Laura, l’une des bénévoles exclues et ancienne famille d’accueil, interpelle la responsable de chatterie :
« À partir de quel poids vous gardez les chatons? 400 ou 700 grammes ? Car on en a vu partir à 700 grammes les dimanches ! »
Une autre ex-bénévole témoigne :
« Je suis venue aux portes-ouvertes et devant témoin la responsable chattrie m’a dit qu’en dessous de 700 grammes: ils euthanasiaient ! »
Visiblement émue, la responsable chatterie dément ces accusations et le président prend sa défense :
« Tu peux venir et demander au véto. Tu fais référence à l’année dernière… Il faut avancer dans la vie ! »
Les chats ? « On les a mangés ! »
L’agacement est à son comble dans l’assemblée. « On les a mangés ! » ironise l’un. Quand les dissidentes évoquent des « primes de 1 500 euros aux employés », le point de rupture est atteint par une partie du public qui quitte la salle. Alfred Gebhart clôt l’AG dans la confusion vers 17h30.
À la sortie, Joëlle Maugis et Babette Valmage, respectivement ancienne bénévole et ancienne responsable de chatterie, continuent le débat avec Fanny et Laura. Deux visions de la condition animale et de l’euthanasie s’opposent. Joëlle en a conscience :
« Je peux vous dire ce qui m’a choquée : avec l’ancienne équipe, il y avait des cages partout ! Est-ce que l’animal est plus heureux pour autant ? Je n’en sais rien. L’euthanasie est parfois la moins pire des solutions. Mais nous dire qu’on fait des “euthanasies de confort”… C’est pour ça qu’on est révoltés contre elles. Je peux vous dire que pour les chiens agressifs, c’était plusieurs personnes qui décidaient et on faisait venir un comportementaliste. Il faut poser la question : que veulent les gens quand ils prennent des animaux ? Est-ce qu’ils veulent une surpopulation ? Personne ne veut adopter un chat à qui il faut donner des comprimés tous les jours et des croquettes spécifiques. »

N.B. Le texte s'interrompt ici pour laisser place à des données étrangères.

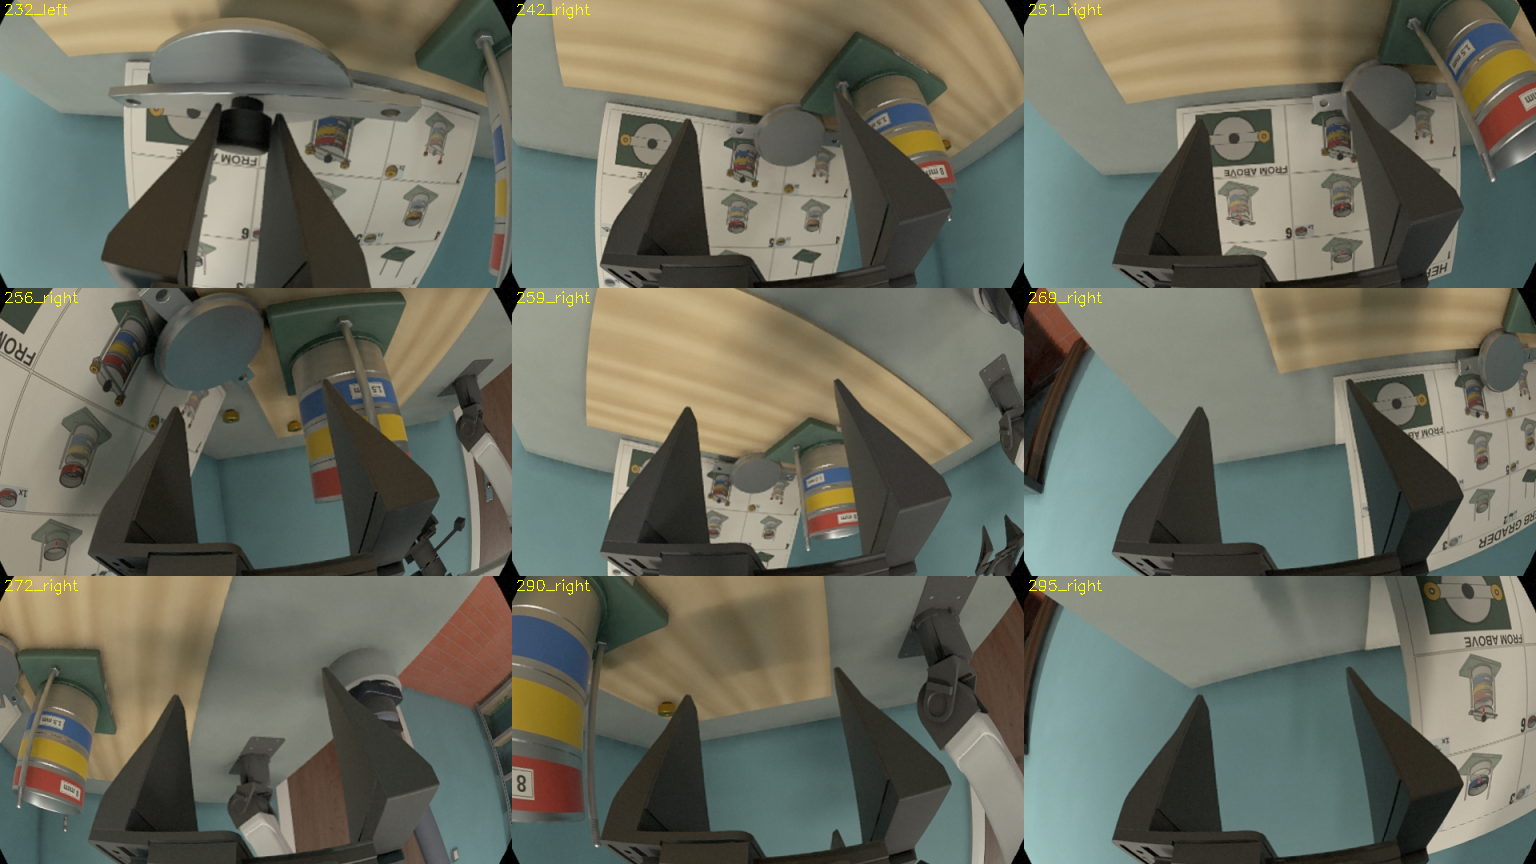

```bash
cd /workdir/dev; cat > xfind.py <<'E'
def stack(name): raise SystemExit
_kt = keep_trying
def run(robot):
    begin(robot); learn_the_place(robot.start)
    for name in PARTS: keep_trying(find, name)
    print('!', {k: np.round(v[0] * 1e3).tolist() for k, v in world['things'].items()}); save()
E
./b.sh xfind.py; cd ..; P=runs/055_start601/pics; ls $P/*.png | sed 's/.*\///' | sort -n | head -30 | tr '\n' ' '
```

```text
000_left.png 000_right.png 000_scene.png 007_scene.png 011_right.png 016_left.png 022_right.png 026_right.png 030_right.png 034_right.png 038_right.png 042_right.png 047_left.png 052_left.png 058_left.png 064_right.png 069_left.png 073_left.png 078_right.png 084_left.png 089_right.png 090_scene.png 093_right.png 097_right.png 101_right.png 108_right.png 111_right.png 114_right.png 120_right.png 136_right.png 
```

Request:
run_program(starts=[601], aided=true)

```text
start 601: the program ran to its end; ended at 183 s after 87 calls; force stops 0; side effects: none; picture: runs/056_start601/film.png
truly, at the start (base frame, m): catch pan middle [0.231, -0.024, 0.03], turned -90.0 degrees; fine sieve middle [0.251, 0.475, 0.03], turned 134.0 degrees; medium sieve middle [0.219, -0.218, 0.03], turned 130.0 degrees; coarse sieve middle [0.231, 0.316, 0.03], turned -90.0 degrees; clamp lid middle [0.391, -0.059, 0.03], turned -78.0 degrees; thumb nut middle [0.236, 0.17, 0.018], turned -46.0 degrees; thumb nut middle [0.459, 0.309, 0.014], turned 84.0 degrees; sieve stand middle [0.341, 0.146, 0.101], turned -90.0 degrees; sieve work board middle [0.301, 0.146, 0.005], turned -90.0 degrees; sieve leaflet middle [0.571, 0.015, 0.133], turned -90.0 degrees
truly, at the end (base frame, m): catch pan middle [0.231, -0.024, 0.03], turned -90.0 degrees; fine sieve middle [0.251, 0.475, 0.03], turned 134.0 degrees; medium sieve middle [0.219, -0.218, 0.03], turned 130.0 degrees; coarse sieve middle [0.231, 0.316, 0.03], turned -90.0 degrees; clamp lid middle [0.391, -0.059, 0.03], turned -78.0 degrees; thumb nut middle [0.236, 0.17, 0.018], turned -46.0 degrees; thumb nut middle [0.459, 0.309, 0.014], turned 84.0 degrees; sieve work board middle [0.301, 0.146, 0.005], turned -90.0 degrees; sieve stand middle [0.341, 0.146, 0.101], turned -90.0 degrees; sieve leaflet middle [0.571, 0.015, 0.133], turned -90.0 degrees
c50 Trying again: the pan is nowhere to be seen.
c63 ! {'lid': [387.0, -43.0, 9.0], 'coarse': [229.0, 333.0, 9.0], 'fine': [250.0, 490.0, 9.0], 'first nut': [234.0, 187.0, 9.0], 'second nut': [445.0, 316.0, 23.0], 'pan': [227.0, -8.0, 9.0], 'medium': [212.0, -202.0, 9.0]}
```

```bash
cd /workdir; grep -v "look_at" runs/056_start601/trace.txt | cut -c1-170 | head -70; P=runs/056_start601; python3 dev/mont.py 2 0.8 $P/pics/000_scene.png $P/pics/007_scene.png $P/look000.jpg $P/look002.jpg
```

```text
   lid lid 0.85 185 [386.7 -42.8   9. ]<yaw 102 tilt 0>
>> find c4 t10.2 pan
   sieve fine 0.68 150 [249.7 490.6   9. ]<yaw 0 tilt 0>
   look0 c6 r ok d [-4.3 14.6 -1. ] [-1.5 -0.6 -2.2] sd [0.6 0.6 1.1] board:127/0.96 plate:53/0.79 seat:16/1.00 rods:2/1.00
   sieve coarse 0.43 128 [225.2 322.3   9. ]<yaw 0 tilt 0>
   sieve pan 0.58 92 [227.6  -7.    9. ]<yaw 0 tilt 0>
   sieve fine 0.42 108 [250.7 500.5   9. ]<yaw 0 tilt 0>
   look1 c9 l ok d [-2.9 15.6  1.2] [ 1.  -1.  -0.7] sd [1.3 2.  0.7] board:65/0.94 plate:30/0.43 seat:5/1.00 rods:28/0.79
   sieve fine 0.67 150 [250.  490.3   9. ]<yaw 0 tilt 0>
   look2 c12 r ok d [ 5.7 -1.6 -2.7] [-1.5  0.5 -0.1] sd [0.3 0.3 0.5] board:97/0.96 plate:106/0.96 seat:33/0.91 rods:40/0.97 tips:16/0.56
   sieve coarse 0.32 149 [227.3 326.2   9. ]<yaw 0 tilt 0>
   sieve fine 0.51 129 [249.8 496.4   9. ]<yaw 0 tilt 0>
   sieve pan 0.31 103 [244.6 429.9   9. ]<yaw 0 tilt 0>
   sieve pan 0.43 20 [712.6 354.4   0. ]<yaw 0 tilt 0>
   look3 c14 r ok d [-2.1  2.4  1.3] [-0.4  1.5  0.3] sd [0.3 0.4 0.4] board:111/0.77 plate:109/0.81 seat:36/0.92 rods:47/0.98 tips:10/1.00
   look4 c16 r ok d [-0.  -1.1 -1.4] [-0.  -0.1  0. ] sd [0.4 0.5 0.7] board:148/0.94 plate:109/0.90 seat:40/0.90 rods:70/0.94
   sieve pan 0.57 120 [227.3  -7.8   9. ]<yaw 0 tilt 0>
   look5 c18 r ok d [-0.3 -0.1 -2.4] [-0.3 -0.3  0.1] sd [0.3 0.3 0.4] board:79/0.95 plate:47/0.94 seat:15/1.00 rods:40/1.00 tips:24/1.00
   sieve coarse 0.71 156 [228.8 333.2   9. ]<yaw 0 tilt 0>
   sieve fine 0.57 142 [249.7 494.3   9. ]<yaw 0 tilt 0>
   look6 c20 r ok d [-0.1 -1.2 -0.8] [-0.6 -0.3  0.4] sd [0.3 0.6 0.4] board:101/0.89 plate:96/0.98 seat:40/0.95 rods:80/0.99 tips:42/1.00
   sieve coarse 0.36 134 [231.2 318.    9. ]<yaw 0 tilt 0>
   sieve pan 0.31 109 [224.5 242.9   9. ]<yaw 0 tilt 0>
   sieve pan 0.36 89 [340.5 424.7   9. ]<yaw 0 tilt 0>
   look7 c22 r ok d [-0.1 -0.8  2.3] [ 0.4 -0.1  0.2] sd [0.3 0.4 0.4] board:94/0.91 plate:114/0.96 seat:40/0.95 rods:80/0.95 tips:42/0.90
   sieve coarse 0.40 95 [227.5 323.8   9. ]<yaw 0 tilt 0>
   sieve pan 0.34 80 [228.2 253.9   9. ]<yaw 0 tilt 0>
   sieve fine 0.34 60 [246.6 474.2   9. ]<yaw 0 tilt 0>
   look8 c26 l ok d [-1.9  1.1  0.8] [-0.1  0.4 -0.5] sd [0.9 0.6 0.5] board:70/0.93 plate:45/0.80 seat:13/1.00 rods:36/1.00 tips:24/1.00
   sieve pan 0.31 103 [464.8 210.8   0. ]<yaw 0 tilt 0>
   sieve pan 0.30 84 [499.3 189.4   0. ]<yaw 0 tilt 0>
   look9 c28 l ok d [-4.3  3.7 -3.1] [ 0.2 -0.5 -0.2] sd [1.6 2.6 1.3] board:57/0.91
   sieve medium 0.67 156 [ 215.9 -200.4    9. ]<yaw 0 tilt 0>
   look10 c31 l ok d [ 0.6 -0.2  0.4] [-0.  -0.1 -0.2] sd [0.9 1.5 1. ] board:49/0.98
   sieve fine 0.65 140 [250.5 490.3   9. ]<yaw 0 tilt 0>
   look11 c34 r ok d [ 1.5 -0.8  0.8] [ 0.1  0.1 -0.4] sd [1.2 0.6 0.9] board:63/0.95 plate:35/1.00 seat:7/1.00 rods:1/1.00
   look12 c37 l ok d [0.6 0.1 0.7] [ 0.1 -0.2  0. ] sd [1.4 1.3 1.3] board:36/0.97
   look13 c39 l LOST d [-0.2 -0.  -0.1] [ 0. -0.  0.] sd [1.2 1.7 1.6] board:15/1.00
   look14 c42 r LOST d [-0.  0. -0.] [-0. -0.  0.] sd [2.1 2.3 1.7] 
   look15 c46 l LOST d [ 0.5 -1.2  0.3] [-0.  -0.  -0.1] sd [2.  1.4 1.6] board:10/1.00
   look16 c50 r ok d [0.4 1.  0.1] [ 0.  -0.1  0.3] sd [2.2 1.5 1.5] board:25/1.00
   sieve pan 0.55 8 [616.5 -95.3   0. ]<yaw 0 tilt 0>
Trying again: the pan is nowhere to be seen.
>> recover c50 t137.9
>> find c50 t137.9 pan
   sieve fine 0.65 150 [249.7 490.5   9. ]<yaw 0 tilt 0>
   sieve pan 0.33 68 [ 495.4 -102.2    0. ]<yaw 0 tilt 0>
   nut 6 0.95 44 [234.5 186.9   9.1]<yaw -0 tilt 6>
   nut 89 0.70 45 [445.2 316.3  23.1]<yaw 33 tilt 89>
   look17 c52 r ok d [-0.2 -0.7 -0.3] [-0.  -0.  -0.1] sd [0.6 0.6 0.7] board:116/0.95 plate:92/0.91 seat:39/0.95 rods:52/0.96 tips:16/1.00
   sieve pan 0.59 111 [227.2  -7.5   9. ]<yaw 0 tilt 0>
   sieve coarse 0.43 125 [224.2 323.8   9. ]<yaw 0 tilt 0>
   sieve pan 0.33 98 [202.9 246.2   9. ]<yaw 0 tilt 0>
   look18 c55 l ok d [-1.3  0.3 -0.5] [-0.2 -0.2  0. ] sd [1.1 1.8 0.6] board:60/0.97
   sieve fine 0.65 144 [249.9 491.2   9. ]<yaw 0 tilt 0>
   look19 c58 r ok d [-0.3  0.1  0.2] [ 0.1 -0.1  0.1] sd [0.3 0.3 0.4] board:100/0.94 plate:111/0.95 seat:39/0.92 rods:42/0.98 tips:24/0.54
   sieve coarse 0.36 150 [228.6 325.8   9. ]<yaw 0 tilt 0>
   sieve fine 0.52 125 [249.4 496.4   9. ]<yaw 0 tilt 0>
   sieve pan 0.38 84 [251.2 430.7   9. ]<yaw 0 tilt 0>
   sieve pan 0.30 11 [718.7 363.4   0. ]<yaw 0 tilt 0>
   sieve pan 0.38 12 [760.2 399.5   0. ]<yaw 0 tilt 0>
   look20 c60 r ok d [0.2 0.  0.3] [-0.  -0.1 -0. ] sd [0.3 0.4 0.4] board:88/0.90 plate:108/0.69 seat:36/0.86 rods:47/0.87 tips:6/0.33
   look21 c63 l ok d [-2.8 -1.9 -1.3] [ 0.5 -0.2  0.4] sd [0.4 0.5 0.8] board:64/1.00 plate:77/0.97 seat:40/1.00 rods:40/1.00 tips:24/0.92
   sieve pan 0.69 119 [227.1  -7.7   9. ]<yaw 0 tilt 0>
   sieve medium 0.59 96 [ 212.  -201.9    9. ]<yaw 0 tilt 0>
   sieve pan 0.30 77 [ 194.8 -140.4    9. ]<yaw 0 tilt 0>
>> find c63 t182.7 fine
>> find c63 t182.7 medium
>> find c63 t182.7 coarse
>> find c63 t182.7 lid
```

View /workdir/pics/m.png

Face au problème de la surpopulation, notamment des chats, la SPA est confronté à un dilemme. Le camp des dissidentes soutient que par l’aide des familles d’accueil l’association peut sauver plus de chats. Mais des campagnes de stérilisation et de castration permettraient aux bénévoles de moins se poser ces questions éthiques. D’après son président, la SPA devrait pouvoir stériliser plus d’animaux dans ses nouveaux locaux, décidément très attendus.